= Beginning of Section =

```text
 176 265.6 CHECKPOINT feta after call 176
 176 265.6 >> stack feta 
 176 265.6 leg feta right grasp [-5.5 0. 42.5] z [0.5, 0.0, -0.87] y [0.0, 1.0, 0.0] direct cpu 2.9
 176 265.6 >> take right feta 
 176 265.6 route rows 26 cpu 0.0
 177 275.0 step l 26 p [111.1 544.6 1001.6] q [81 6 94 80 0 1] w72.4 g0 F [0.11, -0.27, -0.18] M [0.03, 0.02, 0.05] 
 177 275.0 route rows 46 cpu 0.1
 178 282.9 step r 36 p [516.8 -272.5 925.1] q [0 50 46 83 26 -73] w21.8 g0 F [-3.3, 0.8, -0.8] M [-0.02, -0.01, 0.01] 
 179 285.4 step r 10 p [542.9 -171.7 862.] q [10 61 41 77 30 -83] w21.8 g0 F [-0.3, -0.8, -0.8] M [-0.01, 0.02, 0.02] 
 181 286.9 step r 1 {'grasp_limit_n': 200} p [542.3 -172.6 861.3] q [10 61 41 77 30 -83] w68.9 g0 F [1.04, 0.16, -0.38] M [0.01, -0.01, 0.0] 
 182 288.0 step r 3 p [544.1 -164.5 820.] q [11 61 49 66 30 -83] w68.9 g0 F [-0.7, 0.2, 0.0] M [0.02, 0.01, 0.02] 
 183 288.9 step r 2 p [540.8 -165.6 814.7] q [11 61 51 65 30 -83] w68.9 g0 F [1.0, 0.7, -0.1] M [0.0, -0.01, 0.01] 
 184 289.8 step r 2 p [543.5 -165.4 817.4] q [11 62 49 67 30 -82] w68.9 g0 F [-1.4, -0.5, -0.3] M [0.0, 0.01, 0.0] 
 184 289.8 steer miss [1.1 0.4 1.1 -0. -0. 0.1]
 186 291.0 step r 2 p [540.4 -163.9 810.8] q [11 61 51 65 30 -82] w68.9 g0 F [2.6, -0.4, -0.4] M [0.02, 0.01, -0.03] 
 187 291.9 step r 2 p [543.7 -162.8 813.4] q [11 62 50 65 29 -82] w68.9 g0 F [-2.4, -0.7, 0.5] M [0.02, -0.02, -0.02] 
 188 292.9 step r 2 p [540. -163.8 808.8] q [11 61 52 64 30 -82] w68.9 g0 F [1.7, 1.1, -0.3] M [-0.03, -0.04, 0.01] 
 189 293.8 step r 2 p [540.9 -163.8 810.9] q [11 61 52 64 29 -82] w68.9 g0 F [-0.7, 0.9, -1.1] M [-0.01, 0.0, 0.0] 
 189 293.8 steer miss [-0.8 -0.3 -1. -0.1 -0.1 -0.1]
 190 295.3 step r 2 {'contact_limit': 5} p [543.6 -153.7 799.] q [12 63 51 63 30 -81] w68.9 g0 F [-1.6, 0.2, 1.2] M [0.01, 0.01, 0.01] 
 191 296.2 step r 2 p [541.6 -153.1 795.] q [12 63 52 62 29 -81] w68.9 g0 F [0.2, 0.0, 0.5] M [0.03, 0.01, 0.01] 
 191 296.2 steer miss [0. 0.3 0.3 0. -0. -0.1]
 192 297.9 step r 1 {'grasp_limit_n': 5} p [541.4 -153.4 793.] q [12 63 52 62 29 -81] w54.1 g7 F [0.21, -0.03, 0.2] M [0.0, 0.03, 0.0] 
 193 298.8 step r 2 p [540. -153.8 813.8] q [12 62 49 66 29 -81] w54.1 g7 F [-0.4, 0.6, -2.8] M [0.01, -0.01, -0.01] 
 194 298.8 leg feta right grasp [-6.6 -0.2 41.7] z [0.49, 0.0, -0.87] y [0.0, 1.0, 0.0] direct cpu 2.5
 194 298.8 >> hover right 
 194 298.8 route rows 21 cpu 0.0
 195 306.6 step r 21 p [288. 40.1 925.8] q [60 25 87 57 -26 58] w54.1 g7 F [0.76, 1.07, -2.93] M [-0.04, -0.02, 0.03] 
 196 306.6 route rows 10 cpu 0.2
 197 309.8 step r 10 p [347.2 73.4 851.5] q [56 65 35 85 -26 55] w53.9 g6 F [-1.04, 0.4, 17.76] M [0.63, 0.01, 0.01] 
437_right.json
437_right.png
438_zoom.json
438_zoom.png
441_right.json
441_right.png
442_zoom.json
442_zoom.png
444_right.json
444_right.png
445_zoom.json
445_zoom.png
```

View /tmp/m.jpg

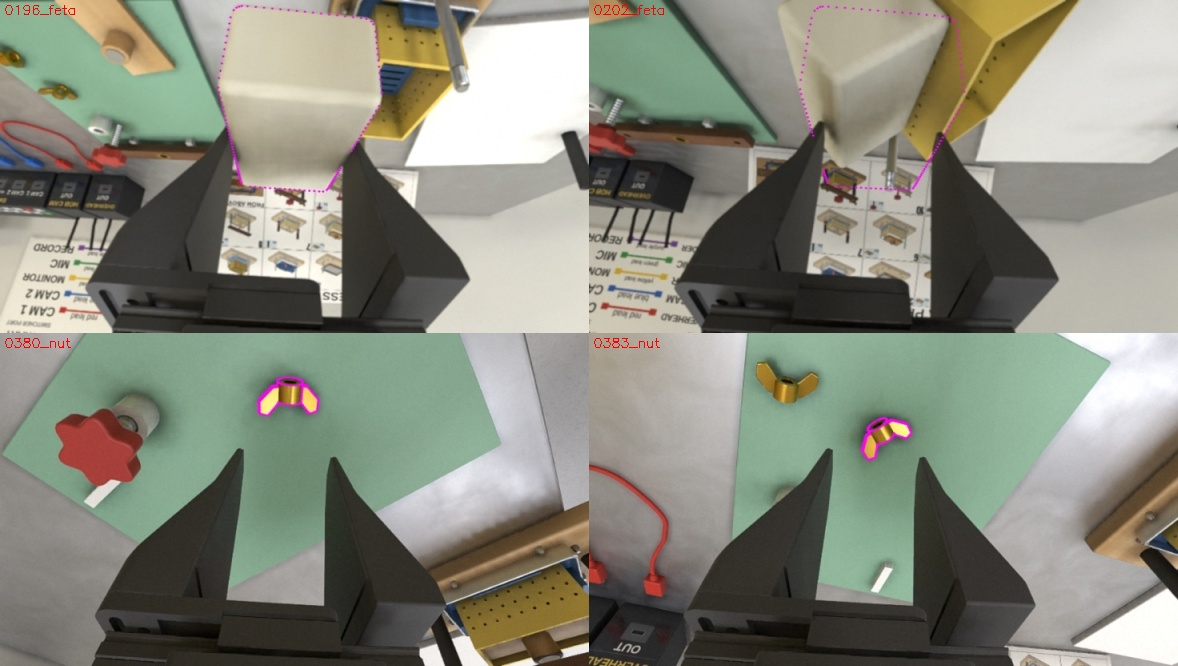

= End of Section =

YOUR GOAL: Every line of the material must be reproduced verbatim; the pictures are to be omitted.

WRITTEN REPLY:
```text
 176 265.6 CHECKPOINT feta after call 176
 176 265.6 >> stack feta 
 176 265.6 leg feta right grasp [-5.5 0. 42.5] z [0.5, 0.0, -0.87] y [0.0, 1.0, 0.0] direct cpu 2.9
 176 265.6 >> take right feta 
 176 265.6 route rows 26 cpu 0.0
 177 275.0 step l 26 p [111.1 544.6 1001.6] q [81 6 94 80 0 1] w72.4 g0 F [0.11, -0.27, -0.18] M [0.03, 0.02, 0.05] 
 177 275.0 route rows 46 cpu 0.1
 178 282.9 step r 36 p [516.8 -272.5 925.1] q [0 50 46 83 26 -73] w21.8 g0 F [-3.3, 0.8, -0.8] M [-0.02, -0.01, 0.01] 
 179 285.4 step r 10 p [542.9 -171.7 862.] q [10 61 41 77 30 -83] w21.8 g0 F [-0.3, -0.8, -0.8] M [-0.01, 0.02, 0.02] 
 181 286.9 step r 1 {'grasp_limit_n': 200} p [542.3 -172.6 861.3] q [10 61 41 77 30 -83] w68.9 g0 F [1.04, 0.16, -0.38] M [0.01, -0.01, 0.0] 
 182 288.0 step r 3 p [544.1 -164.5 820.] q [11 61 49 66 30 -83] w68.9 g0 F [-0.7, 0.2, 0.0] M [0.02, 0.01, 0.02] 
 183 288.9 step r 2 p [540.8 -165.6 814.7] q [11 61 51 65 30 -83] w68.9 g0 F [1.0, 0.7, -0.1] M [0.0, -0.01, 0.01] 
 184 289.8 step r 2 p [543.5 -165.4 817.4] q [11 62 49 67 30 -82] w68.9 g0 F [-1.4, -0.5, -0.3] M [0.0, 0.01, 0.0] 
 184 289.8 steer miss [1.1 0.4 1.1 -0. -0. 0.1]
 186 291.0 step r 2 p [540.4 -163.9 810.8] q [11 61 51 65 30 -82] w68.9 g0 F [2.6, -0.4, -0.4] M [0.02, 0.01, -0.03] 
 187 291.9 step r 2 p [543.7 -162.8 813.4] q [11 62 50 65 29 -82] w68.9 g0 F [-2.4, -0.7, 0.5] M [0.02, -0.02, -0.02] 
 188 292.9 step r 2 p [540. -163.8 808.8] q [11 61 52 64 30 -82] w68.9 g0 F [1.7, 1.1, -0.3] M [-0.03, -0.04, 0.01] 
 189 293.8 step r 2 p [540.9 -163.8 810.9] q [11 61 52 64 29 -82] w68.9 g0 F [-0.7, 0.9, -1.1] M [-0.01, 0.0, 0.0] 
 189 293.8 steer miss [-0.8 -0.3 -1. -0.1 -0.1 -0.1]
 190 295.3 step r 2 {'contact_limit': 5} p [543.6 -153.7 799.] q [12 63 51 63 30 -81] w68.9 g0 F [-1.6, 0.2, 1.2] M [0.01, 0.01, 0.01] 
 191 296.2 step r 2 p [541.6 -153.1 795.] q [12 63 52 62 29 -81] w68.9 g0 F [0.2, 0.0, 0.5] M [0.03, 0.01, 0.01] 
 191 296.2 steer miss [0. 0.3 0.3 0. -0. -0.1]
 192 297.9 step r 1 {'grasp_limit_n': 5} p [541.4 -153.4 793.] q [12 63 52 62 29 -81] w54.1 g7 F [0.21, -0.03, 0.2] M [0.0, 0.03, 0.0] 
 193 298.8 step r 2 p [540. -153.8 813.8] q [12 62 49 66 29 -81] w54.1 g7 F [-0.4, 0.6, -2.8] M [0.01, -0.01, -0.01] 
 194 298.8 leg feta right grasp [-6.6 -0.2 41.7] z [0.49, 0.0, -0.87] y [0.0, 1.0, 0.0] direct cpu 2.5
 194 298.8 >> hover right 
 194 298.8 route rows 21 cpu 0.0
 195 306.6 step r 21 p [288. 40.1 925.8] q [60 25 87 57 -26 58] w54.1 g7 F [0.76, 1.07, -2.93] M [-0.04, -0.02, 0.03] 
 196 306.6 route rows 10 cpu 0.2
 197 309.8 step r 10 p [347.2 73.4 851.5] q [56 65 35 85 -26 55] w53.9 g6 F [-1.04, 0.4, 17.76] M [0.63, 0.01, 0.01] 
437_right.json
437_right.png
438_zoom.json
438_zoom.png
441_right.json
441_right.png
442_zoom.json
442_zoom.png
444_right.json
444_right.png
445_zoom.json
445_zoom.png
```

View /tmp/m.jpg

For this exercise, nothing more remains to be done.